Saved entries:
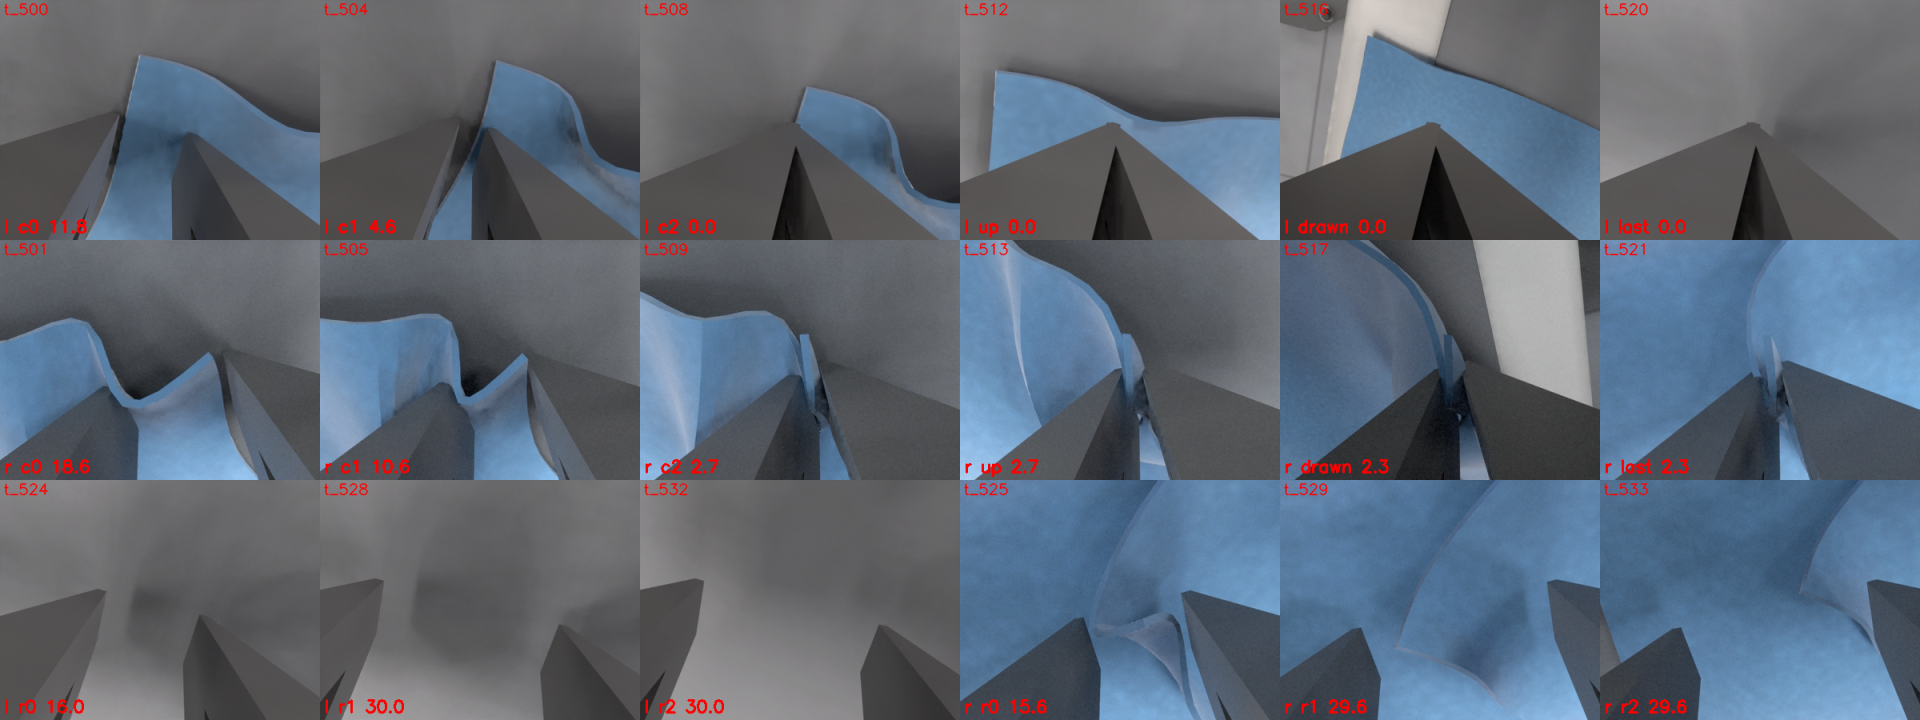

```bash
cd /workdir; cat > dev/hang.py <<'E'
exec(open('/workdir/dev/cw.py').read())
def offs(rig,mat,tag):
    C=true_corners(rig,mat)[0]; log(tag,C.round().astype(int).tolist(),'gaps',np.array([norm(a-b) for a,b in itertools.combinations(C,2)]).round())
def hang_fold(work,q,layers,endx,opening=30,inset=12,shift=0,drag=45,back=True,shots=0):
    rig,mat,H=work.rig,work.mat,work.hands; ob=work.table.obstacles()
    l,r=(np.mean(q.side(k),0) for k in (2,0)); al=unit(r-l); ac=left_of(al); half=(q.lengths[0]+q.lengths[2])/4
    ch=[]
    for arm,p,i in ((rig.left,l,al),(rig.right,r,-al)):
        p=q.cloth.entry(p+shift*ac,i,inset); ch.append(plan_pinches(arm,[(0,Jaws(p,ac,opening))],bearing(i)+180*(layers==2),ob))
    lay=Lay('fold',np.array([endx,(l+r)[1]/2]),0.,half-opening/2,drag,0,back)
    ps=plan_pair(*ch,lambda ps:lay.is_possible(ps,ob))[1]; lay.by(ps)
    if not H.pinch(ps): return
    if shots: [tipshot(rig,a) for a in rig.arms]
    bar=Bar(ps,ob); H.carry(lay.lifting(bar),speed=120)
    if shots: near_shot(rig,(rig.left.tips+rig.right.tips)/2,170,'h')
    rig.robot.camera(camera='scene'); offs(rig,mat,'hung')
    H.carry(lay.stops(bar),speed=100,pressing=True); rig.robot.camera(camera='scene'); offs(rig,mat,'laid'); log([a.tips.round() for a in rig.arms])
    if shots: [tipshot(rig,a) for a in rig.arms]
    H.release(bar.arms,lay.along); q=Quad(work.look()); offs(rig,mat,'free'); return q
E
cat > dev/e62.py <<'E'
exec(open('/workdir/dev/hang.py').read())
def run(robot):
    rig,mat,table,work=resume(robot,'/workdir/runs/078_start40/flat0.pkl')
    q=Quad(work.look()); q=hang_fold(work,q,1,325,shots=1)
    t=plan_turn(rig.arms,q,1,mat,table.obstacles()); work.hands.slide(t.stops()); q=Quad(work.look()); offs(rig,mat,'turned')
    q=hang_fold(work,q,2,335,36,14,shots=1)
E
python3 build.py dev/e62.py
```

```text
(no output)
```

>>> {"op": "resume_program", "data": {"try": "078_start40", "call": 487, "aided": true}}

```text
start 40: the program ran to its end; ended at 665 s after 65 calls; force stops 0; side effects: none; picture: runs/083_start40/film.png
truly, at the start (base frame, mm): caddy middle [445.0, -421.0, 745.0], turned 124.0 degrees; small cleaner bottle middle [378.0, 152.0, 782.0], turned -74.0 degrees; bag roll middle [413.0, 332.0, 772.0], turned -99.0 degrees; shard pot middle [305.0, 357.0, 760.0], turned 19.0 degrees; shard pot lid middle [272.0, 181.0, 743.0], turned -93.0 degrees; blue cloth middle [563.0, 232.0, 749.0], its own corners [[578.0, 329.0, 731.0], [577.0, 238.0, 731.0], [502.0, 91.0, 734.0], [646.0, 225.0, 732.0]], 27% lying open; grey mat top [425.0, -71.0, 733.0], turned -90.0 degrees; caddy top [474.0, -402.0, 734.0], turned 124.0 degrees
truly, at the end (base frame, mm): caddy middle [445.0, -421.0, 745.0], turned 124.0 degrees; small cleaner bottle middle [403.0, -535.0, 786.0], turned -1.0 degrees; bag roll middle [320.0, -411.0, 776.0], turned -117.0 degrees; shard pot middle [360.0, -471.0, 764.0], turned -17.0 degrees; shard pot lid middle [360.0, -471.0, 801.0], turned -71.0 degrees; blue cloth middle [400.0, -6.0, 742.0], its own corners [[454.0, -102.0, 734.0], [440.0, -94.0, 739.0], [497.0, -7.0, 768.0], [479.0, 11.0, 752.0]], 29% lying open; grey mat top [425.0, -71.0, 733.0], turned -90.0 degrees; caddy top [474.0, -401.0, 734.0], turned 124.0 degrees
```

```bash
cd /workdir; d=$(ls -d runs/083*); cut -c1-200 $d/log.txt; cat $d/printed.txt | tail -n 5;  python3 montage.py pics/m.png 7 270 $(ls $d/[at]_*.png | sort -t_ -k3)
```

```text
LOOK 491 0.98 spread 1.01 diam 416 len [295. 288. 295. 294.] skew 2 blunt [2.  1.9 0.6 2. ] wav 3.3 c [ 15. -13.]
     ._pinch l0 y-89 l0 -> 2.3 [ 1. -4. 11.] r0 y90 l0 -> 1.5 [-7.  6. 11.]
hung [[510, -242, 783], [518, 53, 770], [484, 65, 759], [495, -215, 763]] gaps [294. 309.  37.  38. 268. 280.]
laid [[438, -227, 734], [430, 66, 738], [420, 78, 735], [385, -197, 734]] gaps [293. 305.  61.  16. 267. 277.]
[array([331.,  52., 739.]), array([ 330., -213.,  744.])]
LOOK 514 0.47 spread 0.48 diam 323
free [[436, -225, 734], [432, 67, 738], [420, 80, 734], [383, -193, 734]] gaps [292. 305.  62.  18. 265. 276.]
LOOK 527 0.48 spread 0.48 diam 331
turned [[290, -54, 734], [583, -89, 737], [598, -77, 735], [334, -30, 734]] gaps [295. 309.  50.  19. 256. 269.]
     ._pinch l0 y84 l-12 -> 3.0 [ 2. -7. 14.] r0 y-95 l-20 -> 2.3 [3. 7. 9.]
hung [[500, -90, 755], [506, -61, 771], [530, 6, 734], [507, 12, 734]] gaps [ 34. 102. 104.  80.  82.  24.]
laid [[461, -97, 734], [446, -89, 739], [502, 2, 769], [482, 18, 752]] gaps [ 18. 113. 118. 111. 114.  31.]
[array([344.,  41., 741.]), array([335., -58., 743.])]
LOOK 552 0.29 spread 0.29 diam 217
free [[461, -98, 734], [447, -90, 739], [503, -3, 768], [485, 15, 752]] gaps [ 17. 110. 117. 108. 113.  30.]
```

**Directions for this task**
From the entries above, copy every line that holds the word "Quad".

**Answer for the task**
    H.release(bar.arms,lay.along); q=Quad(work.look()); offs(rig,mat,'free'); return q
    q=Quad(work.look()); q=hang_fold(work,q,1,325,shots=1)
    t=plan_turn(rig.arms,q,1,mat,table.obstacles()); work.hands.slide(t.stops()); q=Quad(work.look()); offs(rig,mat,'turned')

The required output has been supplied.